Comps at Burger King rose 6.2 percent year over year in the third quarter, parent company Restaurant Brands International said Tuesday.
Sales rose on the debut of new menu items such as Fiery Chicken Fries and the Extra Long Jalapeno Cheeseburger, as well as the return of a 2-for-$5 sandwich deal.
Streamlining operations also played a key role, allowing Burger King to “run better restaurants” and launch “fewer, more impactful products,” RBI CEO Daniel Schwartz said.
Total revenues for the chain increased 1 percent year over year, to $282 million.

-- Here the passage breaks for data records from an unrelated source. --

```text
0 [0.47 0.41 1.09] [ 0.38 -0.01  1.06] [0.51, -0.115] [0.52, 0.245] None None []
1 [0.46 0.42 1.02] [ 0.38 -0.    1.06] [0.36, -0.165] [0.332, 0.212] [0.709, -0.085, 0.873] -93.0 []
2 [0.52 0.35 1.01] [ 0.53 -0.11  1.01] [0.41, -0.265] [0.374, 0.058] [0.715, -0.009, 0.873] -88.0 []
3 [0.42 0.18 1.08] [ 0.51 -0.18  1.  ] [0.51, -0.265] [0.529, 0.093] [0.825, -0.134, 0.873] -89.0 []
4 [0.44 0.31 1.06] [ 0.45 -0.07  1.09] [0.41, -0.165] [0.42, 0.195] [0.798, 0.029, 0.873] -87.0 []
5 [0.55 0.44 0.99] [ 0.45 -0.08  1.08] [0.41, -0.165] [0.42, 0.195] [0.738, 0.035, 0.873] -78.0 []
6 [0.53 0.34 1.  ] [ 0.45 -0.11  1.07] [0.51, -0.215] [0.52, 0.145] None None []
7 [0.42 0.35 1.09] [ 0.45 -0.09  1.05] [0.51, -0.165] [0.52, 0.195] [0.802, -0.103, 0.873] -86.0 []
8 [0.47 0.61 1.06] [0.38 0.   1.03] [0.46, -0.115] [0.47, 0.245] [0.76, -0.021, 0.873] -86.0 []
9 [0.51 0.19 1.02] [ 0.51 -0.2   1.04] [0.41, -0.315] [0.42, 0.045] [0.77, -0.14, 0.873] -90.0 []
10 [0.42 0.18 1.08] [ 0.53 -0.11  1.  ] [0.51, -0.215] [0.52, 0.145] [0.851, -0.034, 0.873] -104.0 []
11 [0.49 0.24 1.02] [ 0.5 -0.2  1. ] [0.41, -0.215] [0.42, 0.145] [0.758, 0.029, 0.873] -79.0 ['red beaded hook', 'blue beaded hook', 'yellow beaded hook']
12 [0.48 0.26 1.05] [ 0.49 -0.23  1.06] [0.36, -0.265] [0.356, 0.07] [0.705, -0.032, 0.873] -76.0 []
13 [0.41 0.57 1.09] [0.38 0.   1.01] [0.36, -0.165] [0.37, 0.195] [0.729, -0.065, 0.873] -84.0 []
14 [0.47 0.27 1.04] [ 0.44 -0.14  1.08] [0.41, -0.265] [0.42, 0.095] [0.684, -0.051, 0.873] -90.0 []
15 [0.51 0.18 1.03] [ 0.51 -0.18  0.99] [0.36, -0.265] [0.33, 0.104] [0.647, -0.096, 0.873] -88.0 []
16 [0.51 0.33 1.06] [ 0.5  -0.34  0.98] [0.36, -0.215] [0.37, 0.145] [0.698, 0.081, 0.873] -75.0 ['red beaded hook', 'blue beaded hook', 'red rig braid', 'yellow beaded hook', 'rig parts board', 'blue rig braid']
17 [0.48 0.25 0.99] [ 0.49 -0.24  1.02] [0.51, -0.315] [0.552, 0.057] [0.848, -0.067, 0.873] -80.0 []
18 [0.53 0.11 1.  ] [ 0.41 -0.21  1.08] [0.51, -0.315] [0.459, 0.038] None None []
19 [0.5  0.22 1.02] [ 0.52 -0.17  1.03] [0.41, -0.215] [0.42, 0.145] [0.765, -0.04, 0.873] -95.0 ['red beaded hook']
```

Schwartz noted that the brand is seeing gains across all dayparts from its four-pillar strategy, focusing on menu, marketing, image and operations. Forty percent of Burger King’s U.S. and Canada restaurants have been remodeled, compared to 10 percent eight years ago, he said.
Last month, Burger King’s largest franchisee in France purchased the 509-unit Quick burger chain with the plan to convert those restaurants to Burger Kings. France is one of Burger King’s strongest markets, RBI has said, averaging around $5.5 million in sales.
RBI execs noted on an earnings call Tuesday that they are not currently considering additional mergers or acquisitions.
Comp sales at Burger King’s sister chain, Tim Hortons, rose 5.3 percent during the quarter.